I admire Ken’s brushwork, so I decided I decided I’d see what he was using for brushes. Sadly, it was the same composite of new and old, pristine and slightly-sticky that was in my own kit. There are no silver bullets. (And nor is my brushwork so terrible; we just want what the other guy has.)

“What is that arc in the water?” my husband asked. It’s the rooster-tail of a lobster boat coming in fast.  That pegs the time as early afternoon.

I’ve been in Britain on another lovely, long, blister-inducing hike. I’ve turned my phone off and while I’m gone, Laura will be running the office. Just email me as usual if you have questions or problems registering for a class or workshop. (Who am I kidding? She fixes all that stuff anyway.)

Midsummer

Midsummer, 24X36, oil on canvas, $3,188 includes shipping and handling in continental US.

“I really like that painting you did of the flat houses.”

What flat houses?” I asked, perplexed. I was envisioning the architectural equivalent of Flat Stanley, the children’s book series.

It turned out that she meant Midsummer, above, and she was referring to the paint handling, not the drafting.

I painted this during a residency through Parrsboro Creative. The view overlooks the general store at Port Greville, Nova Scotia. To access it, I drove up a side road and painted from the edge of the escarpment, just past a very nice lady’s lawn.

This escarpment roughly parallels the shore of the Bay of Fundy. In places it’s gradual, and in other places it’s a steep, raw scarp.

In Maine, our cliff edges are made of granite, so I was totally unprepared for the edge of crumbly red sand to drop out from under me. My fall was stopped by a thicket of alders growing on a ledge about ten feet down.

I landed upside down but unhurt. After I turned myself around, I gathered my tools and threw them back up over the brink. Then I figured out how to climb back up to my easel.

It’s all in the drawing, even in plein air.

Cumberland County, Nova Scota is full of this crumbly soft red sandstone-and-soil mixture. It’s unstable, which makes rock-climbing risky. At Cap d’Or, the cliffs are a few hundred feet tall, but you wouldn’t be long for this world even if you miraculously survived the fall; there’s a wicked riptide. Every major storm causes erosion, so it’s a constantly-shifting shoreline. That in turn reveals a new cache of fossils, minerals and gemstones after every weather event; the area is world-famous for fossils.

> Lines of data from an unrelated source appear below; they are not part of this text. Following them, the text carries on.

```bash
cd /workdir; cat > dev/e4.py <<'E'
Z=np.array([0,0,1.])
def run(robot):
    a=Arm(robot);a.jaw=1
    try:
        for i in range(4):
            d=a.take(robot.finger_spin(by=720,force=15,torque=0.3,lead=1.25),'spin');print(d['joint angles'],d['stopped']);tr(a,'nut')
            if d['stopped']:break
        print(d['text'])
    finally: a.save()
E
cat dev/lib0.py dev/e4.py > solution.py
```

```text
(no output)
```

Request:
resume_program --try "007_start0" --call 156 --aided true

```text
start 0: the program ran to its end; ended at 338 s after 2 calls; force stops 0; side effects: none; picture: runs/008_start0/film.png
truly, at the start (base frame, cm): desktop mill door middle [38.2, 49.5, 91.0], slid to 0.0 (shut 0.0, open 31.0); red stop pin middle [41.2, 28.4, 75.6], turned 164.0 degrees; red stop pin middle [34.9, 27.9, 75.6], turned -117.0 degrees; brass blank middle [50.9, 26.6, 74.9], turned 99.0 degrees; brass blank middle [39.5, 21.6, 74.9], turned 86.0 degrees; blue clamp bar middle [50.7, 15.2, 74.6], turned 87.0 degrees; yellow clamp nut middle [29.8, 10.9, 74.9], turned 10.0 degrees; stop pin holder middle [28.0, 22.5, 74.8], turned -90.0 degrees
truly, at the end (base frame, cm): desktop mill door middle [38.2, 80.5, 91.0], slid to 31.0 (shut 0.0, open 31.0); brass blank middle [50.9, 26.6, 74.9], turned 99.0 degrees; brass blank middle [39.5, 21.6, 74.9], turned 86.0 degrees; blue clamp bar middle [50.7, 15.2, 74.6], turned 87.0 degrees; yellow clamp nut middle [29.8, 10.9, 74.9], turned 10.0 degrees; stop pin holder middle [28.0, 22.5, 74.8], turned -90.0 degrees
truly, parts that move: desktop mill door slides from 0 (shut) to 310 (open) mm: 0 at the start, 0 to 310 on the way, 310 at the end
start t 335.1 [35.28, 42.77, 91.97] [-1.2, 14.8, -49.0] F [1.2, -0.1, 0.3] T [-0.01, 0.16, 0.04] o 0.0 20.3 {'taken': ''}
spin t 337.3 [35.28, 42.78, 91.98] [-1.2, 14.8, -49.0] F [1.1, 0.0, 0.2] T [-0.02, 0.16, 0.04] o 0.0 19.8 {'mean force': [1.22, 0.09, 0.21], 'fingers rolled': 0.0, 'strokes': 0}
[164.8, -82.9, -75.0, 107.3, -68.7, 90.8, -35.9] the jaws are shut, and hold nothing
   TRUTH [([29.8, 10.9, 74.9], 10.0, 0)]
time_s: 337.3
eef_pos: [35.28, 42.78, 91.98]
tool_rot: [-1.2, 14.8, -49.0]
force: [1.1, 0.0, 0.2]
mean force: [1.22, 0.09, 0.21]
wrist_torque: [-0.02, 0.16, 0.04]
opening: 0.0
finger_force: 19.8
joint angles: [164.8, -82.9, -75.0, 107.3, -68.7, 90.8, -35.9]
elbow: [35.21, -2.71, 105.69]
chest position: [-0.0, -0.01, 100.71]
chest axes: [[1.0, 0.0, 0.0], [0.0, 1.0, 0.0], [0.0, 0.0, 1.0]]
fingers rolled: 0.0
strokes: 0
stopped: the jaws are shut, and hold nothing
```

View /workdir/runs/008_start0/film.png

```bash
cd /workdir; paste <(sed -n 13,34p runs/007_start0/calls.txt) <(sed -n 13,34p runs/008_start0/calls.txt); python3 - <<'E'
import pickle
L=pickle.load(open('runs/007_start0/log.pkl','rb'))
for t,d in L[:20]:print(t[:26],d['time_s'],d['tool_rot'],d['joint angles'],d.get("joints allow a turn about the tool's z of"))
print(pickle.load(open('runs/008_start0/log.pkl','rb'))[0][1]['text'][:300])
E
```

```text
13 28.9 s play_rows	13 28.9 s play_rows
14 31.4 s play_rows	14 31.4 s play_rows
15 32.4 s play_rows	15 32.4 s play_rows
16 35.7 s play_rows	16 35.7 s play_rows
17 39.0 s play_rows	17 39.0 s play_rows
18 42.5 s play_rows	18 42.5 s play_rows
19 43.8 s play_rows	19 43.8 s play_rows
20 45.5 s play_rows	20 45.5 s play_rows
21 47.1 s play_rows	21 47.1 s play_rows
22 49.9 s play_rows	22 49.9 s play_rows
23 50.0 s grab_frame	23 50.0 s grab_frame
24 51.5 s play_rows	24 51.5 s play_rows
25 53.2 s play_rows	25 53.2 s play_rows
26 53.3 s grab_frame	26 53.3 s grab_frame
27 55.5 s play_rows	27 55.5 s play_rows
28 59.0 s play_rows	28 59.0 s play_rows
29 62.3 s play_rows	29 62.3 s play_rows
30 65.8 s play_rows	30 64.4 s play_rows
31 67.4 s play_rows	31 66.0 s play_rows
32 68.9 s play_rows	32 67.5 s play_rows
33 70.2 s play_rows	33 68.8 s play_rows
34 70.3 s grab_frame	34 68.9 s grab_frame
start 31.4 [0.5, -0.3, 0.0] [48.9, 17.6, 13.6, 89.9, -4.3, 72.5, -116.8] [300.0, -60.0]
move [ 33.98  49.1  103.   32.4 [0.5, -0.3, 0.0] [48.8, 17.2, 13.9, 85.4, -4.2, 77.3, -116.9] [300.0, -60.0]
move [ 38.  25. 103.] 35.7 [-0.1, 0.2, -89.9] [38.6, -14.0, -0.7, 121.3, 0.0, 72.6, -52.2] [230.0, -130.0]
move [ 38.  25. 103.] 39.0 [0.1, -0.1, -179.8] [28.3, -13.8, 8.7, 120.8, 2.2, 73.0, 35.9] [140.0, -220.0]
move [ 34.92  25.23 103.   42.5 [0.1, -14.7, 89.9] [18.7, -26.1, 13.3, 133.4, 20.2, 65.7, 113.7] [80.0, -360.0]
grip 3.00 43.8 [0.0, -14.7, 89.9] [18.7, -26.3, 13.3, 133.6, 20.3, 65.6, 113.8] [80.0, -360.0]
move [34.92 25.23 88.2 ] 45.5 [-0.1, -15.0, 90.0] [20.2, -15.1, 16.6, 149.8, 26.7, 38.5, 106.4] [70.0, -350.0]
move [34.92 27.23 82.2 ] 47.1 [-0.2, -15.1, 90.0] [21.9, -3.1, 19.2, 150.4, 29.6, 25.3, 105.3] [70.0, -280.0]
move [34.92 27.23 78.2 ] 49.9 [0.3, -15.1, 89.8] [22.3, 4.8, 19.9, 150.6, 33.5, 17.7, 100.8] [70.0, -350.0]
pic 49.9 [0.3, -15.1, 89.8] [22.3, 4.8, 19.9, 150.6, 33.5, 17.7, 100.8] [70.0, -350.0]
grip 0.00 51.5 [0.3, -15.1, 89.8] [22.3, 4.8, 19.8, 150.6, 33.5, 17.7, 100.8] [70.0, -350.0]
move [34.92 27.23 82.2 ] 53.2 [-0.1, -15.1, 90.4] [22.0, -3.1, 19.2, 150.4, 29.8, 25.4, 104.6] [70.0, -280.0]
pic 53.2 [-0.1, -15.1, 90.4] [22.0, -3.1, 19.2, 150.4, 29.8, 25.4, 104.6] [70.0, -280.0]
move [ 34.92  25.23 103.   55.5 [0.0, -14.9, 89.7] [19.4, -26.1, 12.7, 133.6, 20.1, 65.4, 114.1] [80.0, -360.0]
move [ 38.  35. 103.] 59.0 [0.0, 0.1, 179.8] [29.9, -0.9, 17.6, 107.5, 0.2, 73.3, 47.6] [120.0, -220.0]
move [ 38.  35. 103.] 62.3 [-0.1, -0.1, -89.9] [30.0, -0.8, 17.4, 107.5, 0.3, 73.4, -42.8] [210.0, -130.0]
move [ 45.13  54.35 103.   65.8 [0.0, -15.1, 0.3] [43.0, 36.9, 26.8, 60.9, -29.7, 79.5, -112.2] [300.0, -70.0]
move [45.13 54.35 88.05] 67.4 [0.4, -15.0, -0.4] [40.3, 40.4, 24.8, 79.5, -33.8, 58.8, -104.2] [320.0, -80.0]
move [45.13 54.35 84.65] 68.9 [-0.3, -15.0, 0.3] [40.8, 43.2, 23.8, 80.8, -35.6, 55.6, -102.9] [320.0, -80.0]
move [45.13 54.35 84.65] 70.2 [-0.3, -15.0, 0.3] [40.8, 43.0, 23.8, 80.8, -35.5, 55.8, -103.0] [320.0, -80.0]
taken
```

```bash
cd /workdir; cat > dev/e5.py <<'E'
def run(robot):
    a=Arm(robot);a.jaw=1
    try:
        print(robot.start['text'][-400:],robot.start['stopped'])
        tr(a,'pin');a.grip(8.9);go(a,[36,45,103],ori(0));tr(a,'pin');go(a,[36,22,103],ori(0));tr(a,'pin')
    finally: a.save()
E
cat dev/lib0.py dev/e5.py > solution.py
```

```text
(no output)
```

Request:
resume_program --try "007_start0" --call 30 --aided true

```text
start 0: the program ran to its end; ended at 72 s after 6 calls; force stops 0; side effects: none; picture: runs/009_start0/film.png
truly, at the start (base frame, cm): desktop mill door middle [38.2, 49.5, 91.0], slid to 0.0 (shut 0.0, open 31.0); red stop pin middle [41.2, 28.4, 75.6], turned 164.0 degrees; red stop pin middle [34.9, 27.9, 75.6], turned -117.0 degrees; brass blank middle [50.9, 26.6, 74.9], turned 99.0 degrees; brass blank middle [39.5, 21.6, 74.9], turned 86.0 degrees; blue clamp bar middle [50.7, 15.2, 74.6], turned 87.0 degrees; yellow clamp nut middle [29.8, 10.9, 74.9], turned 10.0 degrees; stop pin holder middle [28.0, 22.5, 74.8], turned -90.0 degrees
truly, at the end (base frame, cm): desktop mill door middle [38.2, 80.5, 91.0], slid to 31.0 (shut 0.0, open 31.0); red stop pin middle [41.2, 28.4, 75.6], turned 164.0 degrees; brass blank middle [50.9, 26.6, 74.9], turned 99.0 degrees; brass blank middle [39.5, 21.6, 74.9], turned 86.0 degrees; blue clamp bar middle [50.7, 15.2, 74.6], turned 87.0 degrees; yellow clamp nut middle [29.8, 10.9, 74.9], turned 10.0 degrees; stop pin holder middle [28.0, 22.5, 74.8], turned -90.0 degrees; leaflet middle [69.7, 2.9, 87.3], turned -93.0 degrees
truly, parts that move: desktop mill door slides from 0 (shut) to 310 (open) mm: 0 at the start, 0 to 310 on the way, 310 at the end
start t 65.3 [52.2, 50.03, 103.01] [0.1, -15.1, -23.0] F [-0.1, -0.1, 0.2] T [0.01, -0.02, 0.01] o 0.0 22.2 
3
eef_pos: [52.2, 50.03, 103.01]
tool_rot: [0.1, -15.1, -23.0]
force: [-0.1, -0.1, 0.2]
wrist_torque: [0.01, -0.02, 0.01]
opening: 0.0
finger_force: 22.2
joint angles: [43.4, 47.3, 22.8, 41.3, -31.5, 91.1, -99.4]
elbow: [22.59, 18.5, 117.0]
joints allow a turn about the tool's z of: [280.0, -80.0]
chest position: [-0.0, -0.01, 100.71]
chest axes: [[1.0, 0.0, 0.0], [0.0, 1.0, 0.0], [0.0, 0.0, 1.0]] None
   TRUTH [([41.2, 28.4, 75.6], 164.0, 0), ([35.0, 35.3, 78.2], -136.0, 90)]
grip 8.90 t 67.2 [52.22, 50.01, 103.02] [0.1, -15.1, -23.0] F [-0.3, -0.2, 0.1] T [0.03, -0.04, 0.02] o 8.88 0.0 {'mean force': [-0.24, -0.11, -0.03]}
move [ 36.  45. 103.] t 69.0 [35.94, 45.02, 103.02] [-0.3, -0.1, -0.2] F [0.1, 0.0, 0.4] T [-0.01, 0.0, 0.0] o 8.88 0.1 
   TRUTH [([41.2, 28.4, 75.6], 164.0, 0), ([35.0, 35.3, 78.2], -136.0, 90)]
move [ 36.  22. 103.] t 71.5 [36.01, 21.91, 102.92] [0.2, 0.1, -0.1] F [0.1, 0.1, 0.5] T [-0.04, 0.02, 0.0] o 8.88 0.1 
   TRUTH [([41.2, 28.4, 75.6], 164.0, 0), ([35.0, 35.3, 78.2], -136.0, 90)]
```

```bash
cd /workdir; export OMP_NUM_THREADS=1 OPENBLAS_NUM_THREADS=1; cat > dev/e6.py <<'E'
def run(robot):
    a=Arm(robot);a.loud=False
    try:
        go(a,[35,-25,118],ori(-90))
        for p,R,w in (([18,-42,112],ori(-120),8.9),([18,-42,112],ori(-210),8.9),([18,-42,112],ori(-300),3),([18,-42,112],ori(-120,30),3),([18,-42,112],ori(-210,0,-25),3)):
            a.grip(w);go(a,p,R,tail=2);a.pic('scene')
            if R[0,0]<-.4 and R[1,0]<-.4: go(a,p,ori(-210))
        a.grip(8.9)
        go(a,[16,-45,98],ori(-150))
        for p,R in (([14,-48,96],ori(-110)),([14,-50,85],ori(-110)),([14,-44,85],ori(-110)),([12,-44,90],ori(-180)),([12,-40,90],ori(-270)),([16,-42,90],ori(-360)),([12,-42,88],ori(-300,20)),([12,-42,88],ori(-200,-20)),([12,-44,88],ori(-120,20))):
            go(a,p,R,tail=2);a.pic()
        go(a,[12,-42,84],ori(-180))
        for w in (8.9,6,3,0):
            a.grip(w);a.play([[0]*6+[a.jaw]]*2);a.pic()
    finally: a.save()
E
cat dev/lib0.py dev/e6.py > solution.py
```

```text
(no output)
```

These are also the highest tides in the world. I visited Joggins Fossil Cliffs to walk on the beach and perhaps paint. I’d arrived at the wrong hour. There’s a narrow window of time where you can be at sea-level; the tide rises so fast that it will cut off your escape.

These double-bay houses, so typical in Britain and the Canadian Maritimes, are not common here in the US; however, there are some here in Maine. We also have old-fashioned general stores like Dad’s Country Market, towards the left in my painting.

This painting took two full days to complete. The first was spent in drawing out the architecture.

“Draw slow, paint fast,” a student once told me. It’s an excellent motto, because the more time one spends on the drawing, the less floundering one does in the painting.